One
of the most common and straight forward methods utilized in EAC tests is the
use of a constant, applied tensile load that acts as the driving force to EAC.
Typically, a tension specimen is employed and specimens are loaded to various
levels of applied stress as defined by ASTM G-49. A typical tension specimen
and exposure cell is shown in Fig. 1. A distinction is usually made between the procedure
of running these types of tension tests with regard to the methods employed for
applying the load. A constant load is usually applied using a dead weight
fixture. In its simplest form, a hanging weight is suspended from the specimen if
small loads are required. Alternately,
for higher loads, a simple lever can be utilized to magnify the applied load.
The stress (S) on an unnotched specimen is calculated with the following
formula: S = P/A where P = load on the specimen and A= specimen cross-sectional
area. For the case of dead weight loading, a constant load is produced on the
specimen. However. once cracking initiates in the specimen, the cross-sectional
area is reduced so the applied stress actually increases. Therefore. in these types
of tests on susceptible material, the specimen often fails soon after
initiation of cracking and little information on crack propagation is obtained.
The effects of the corrosion and stress can be focused at a single location by
the use of a single notch in the specimen gage section.
An
alternative to the constant load tensile test is the constant deflection
tensile test. In this case, the dead weight loading mechanisms is replaced by a
spring, proof ring, or other compliant device. This type of loading
configuration is usually much simpler and allows for more specimens to be
tested in a limited area such as a laboratory exhaust hood. However, in this
case the load will decrease as the crack propagates through the specimen. If
insufficient compliance is available in the loading fixture, the crack will
stop prior to specimen fracture. Therefore, for deflection-controlled tests. it
is important to obtain information regarding the load/deflection relationship
for the geometry of fixture used. Normally, the important aspects of testing
are as follows:
- Check deflections both before
and after tests.
- Examine the specimens closely
for sub-critical crack growth.
- Calibrate the fixture
periodically.
- If only limited compliance is
available, break specimens in air after testing to locate any sub-critical
cracks and the reduction in load-carrying capacity they cause.
Other Constant Deflection Specimens
There
are a variety of specimens that utilized constant deflection. These include
- Bent beam specimens (2-, 3-,
and 4-point loading) per ASTM G38 (see Fig. 2)

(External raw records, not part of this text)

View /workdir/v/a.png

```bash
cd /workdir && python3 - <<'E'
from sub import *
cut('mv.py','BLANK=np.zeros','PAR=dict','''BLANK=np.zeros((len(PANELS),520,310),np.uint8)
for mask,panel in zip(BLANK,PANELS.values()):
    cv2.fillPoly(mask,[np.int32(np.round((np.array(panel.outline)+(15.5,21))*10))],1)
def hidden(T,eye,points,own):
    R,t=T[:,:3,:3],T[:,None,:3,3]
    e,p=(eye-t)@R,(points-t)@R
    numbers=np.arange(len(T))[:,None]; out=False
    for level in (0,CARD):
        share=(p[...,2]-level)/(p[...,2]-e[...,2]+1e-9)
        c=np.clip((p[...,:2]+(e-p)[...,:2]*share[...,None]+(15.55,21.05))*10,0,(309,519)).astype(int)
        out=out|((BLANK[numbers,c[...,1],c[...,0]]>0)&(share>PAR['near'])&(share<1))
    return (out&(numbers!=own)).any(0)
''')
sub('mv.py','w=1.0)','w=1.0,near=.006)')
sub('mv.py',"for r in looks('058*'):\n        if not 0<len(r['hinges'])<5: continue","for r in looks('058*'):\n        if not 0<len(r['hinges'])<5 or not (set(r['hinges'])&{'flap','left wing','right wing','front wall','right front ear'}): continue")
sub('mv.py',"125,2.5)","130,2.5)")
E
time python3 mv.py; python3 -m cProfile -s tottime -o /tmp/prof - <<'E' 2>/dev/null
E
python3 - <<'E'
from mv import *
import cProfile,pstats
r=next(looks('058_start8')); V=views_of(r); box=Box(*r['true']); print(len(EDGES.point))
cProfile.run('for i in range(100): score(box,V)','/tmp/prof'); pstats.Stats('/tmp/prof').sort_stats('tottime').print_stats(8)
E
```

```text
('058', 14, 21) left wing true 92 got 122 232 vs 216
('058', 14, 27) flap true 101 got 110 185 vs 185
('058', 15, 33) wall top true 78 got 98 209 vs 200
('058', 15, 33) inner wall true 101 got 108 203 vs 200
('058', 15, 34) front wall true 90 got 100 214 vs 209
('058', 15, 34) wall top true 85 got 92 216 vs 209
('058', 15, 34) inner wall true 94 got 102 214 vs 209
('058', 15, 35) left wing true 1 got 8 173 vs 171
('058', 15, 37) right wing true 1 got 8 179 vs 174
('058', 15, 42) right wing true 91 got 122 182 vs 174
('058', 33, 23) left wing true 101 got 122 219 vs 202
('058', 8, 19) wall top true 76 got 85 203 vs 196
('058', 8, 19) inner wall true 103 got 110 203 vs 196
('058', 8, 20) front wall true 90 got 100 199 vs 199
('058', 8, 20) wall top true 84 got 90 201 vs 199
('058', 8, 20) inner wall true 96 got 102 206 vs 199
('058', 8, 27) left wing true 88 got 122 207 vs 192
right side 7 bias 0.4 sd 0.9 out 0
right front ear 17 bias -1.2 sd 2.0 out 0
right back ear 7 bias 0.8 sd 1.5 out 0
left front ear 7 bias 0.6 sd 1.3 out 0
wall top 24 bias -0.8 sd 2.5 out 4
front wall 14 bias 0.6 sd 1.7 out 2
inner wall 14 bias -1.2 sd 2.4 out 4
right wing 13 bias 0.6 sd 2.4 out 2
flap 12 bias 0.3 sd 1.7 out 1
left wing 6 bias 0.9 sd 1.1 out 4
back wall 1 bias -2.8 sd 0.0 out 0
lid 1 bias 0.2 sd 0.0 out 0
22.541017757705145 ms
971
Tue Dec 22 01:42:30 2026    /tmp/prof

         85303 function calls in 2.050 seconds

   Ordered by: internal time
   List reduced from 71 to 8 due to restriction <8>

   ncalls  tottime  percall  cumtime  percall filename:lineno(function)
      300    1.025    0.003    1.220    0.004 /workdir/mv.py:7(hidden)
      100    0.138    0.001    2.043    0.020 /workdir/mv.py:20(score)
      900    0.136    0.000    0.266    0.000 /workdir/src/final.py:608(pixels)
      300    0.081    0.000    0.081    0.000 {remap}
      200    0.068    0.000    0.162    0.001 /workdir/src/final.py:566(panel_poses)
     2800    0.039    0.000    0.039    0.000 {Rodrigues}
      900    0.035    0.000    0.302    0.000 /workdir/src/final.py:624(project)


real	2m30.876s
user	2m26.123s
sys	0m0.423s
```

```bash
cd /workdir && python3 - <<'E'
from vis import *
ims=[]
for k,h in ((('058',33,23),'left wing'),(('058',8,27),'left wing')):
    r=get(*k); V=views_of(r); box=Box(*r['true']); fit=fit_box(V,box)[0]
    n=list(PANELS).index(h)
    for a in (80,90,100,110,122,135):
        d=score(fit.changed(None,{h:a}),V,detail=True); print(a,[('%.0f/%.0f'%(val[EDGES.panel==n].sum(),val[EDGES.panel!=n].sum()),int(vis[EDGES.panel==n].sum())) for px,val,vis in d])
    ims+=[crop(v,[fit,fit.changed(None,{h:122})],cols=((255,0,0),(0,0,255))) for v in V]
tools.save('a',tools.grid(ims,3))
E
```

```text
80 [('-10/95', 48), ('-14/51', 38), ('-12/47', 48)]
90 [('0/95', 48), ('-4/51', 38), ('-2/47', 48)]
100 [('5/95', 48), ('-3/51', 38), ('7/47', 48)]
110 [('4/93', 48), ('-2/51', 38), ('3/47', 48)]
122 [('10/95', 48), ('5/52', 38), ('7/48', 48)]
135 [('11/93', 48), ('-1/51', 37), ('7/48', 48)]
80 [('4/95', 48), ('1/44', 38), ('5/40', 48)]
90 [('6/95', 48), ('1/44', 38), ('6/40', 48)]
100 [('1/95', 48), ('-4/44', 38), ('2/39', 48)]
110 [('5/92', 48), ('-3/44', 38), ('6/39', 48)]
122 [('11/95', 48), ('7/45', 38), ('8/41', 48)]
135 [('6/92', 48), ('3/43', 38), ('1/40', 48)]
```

- C-ring specimens per ASTM G3R
(see Fig.
3)
- U-bend specimens per ASTM G30
(see Fig.
4)
Each
type of specimen has a compliance dictated by the specimen dimensions and the
modulus of elasticity of the material bring tested. For purely elastic
deflections, simple stressing equations can be utilized to relate applied
tensile stress to specimen deflection. These are provided in the standard test
method documents. One of the limitations inherent to deflection-controlled
specimens is the nonlinearity in the stress vs. strain relationship once the
elastic limit is surpassed. For determination of deflections on specimens
stressed to high percentages of the engineering yield strength (i.e., beyond
the yield point of the material), it is common to utilize a strain gauged
calibration specimen. This specimen can be used to measure the exact
stress/deflection relationship for the combination of material and specimen
geometry being used.
Once
the stress/deflection relationship for the specimens to be used is determined,
it is typical to stress several specimens at various levels of stress. This
allows for assessment of the susceptibility to cracking as a function of
applied stress. This can be performed either by monitoring time to failure as a
function of applied stress or by evaluation of the failure/no-failure
performance at a fixed test duration and level of applied stress. This latter
technique is particularly useful in quality assurance or lot release testing
where the combination of service experience and laboratory testing has provided
information regarding the level of laboratory performance required to determine
acceptable service performance. In some cases, constant deflection specimens
such as bent beams and C rings are not as severe as dead weight-loaded
specimens. This is usually due either to variations in susceptibility with
orientation or to limited compliance reducing the driving force for crack,
propagation.
U-bend
specimens are constant deflection specimens hut are normally not stressed to
various levels of deflections or load. They are severely plastically deformed
in their fabrication by bending a strip of material around a mandrel. Usually,
multiple specimens are utilized and failure/no-failure is monitored after
various durations of exposure. The plastic deformation in most cases provides a
mechanical inducement to the initiation of SCC. Therefore, it can accelerate
SCC in some systems that normally require an unacceptably long time of crack
initiation on other types of specimens.